All told, The Challenger course takes about three hours to complete, but it was definitely a fun experience. Families in particular will enjoy a visit to Sonoma Canopy Tours, as it is something that everyone can enjoy. It also provides a nice adrenaline rush before heading out to any of the local wineries for the afternoon.

By the time I wrapped up my canopy tour, I was more than ready for some lunch. So, I hopped back into my car and headed back to nearby Sebastopol for a visit to Woodhouse Brewing Company, a local beer brewhouse that is giving the wineries a run for their money. I had a chance to test out a flight of seven different beers, and came away very impressed. The company's founder – Seth Wood – has an extensive background in wine making, and he brings that same level of sophistication and care to his beers as well. I especially enjoyed the Sour Farmhouse, which is light and tasty with some surprisingly fresh tastes. The food was excellent as well, and with plenty of outside seating, it made for a nice place to relax after swinging from tall trees all morning. 

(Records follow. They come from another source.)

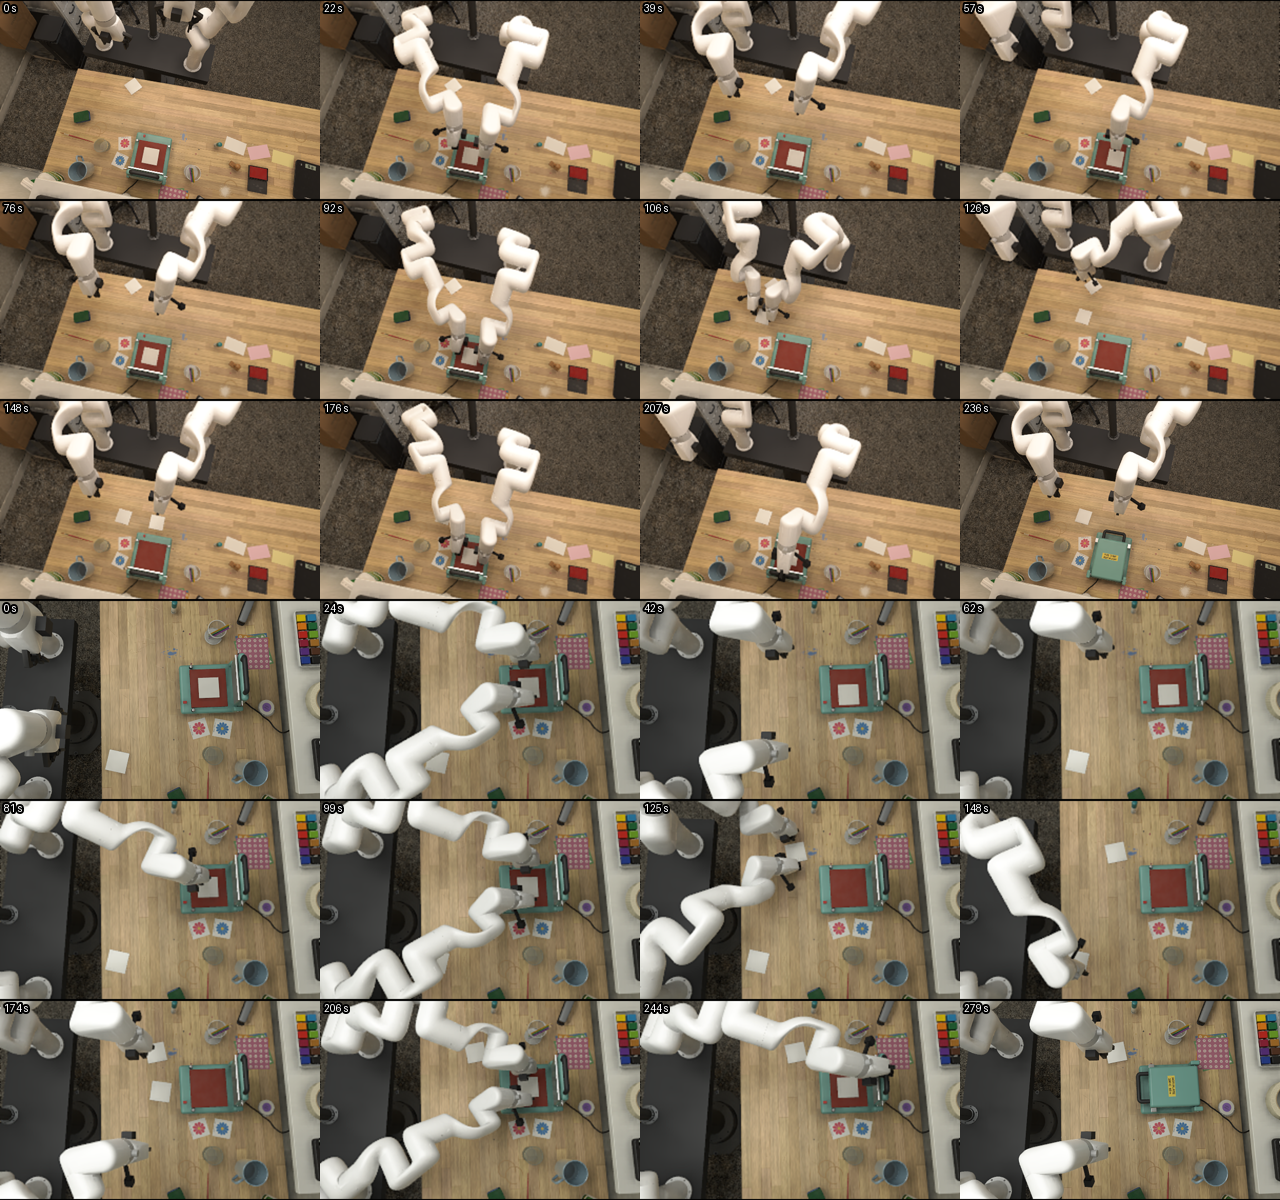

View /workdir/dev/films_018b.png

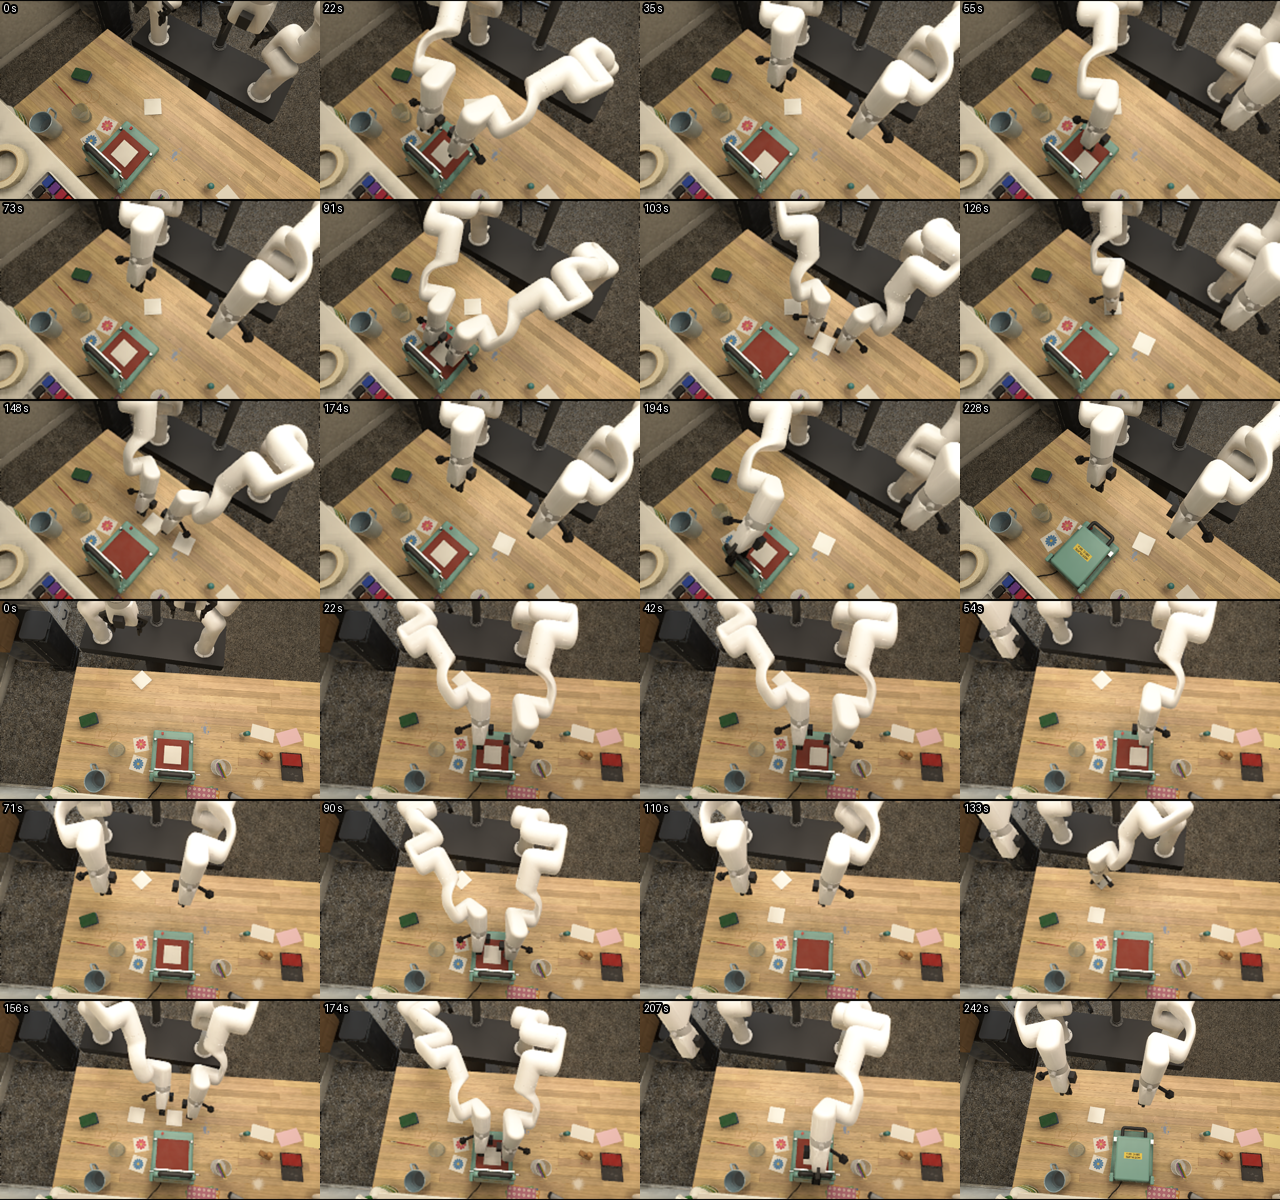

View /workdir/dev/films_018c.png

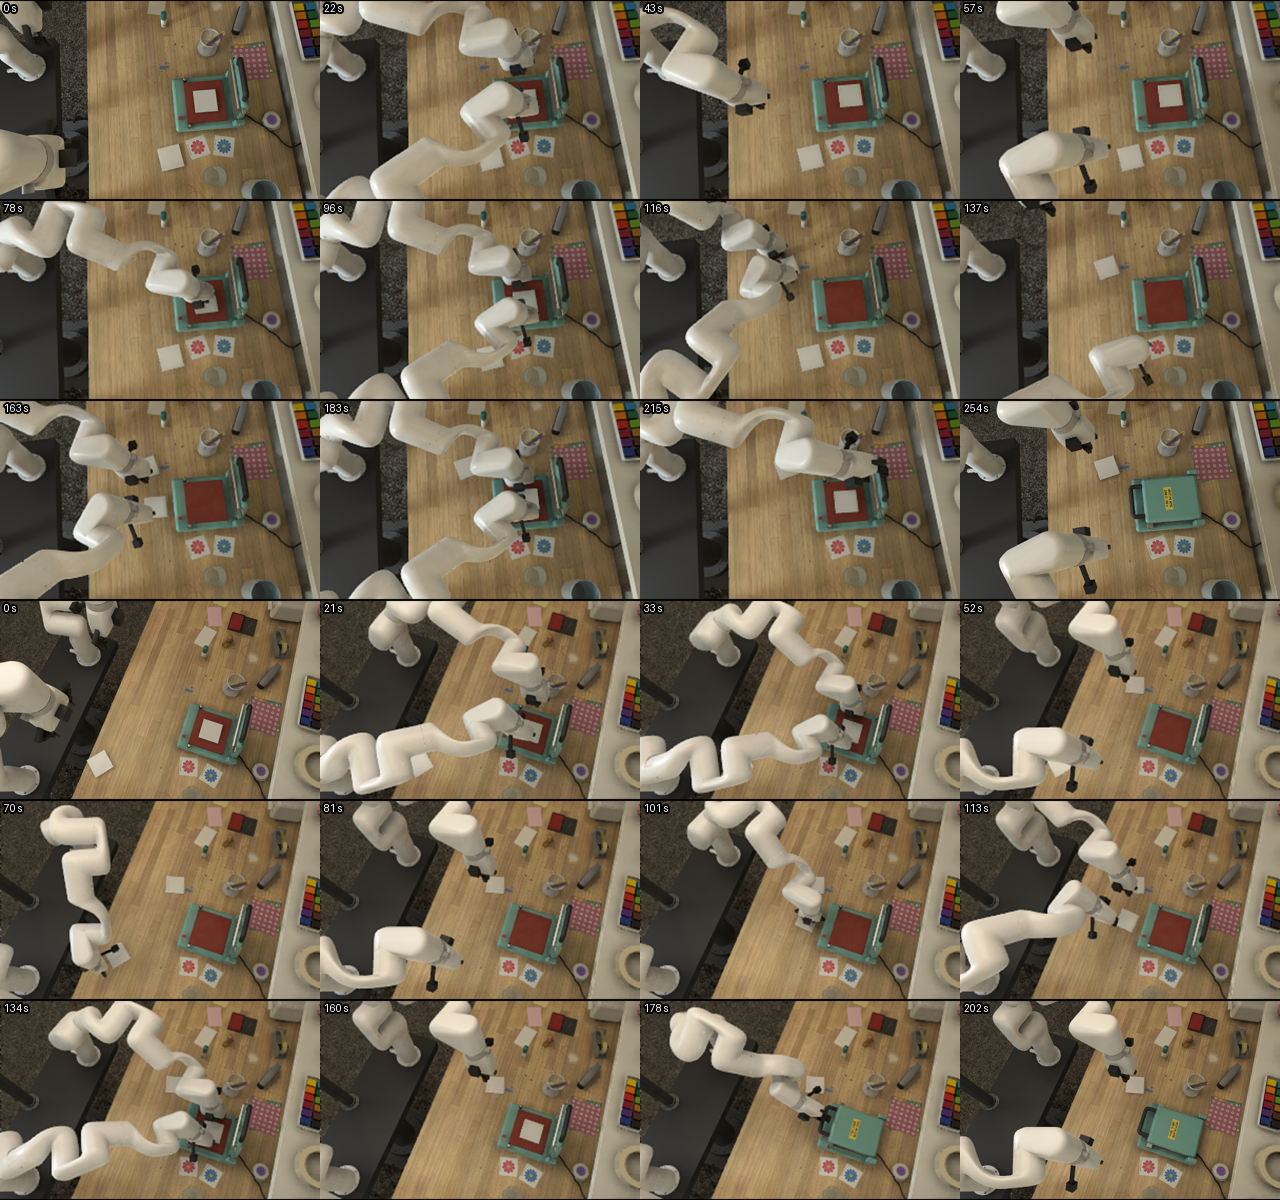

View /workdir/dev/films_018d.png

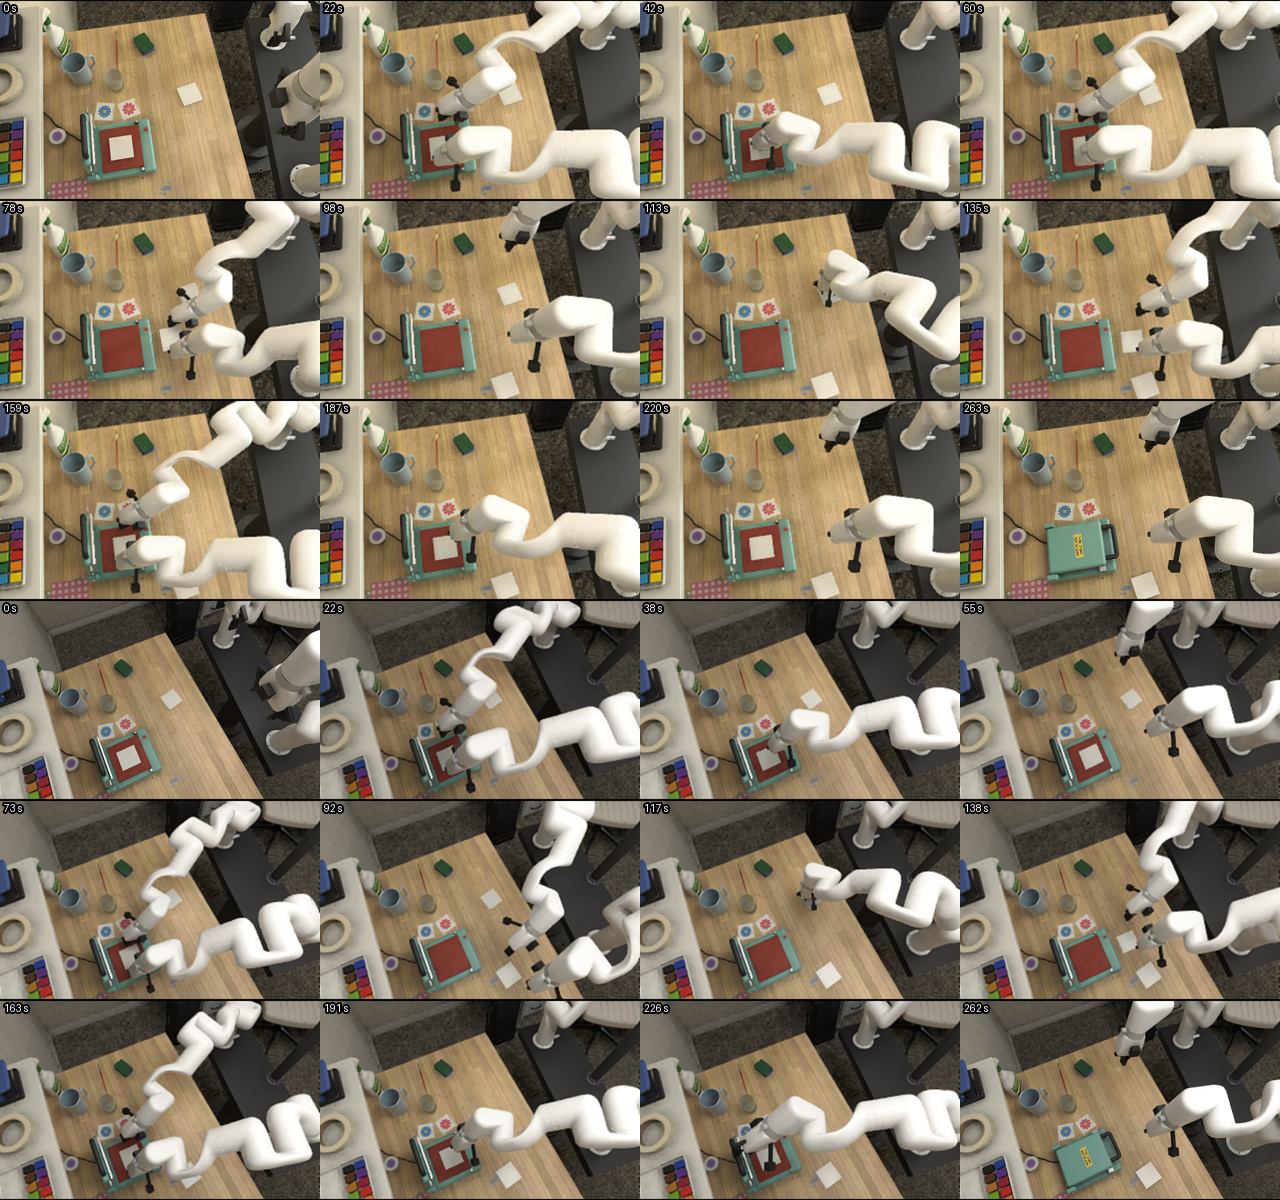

After lunch, I was ready to burn off some calories, so I changed into my trail running gear, and drove out to Armstrong Redwoods State Natural Reserve. This beautiful wilderness is another wild and remote place that can be found about 45 minutes from Santa Rosa. The multitude of trails are great for hiking, and give visitors a chance to wander under the spectacular redwoods. 

Not content to just go for a hike however, I set off on a run that was made all the longer thanks to me getting lost on some of the more remote trails. I also discovered that some of those routes wander up and down steep hills, particularly if you want to get away from the crowds and reach the backcountry. Be prepared to work you ass off to reach those places, but it is more than worth the effort. Some of the views from the high ridges are amongst the best I've seen here in California, and once I got away from the visitor center, I seldom rand into anyone else on the trail. 

There is definitely something magical about trail running under the redwoods. It was a bit like visiting the forest moon of Endor from Return of the Jedi, which was filmed in a very similar setting. Those giant trees are impressive to behold, and have a way of making you feel very tiny. Especially as you're running up a steep trail, drenched in sweat and gasping for breath. 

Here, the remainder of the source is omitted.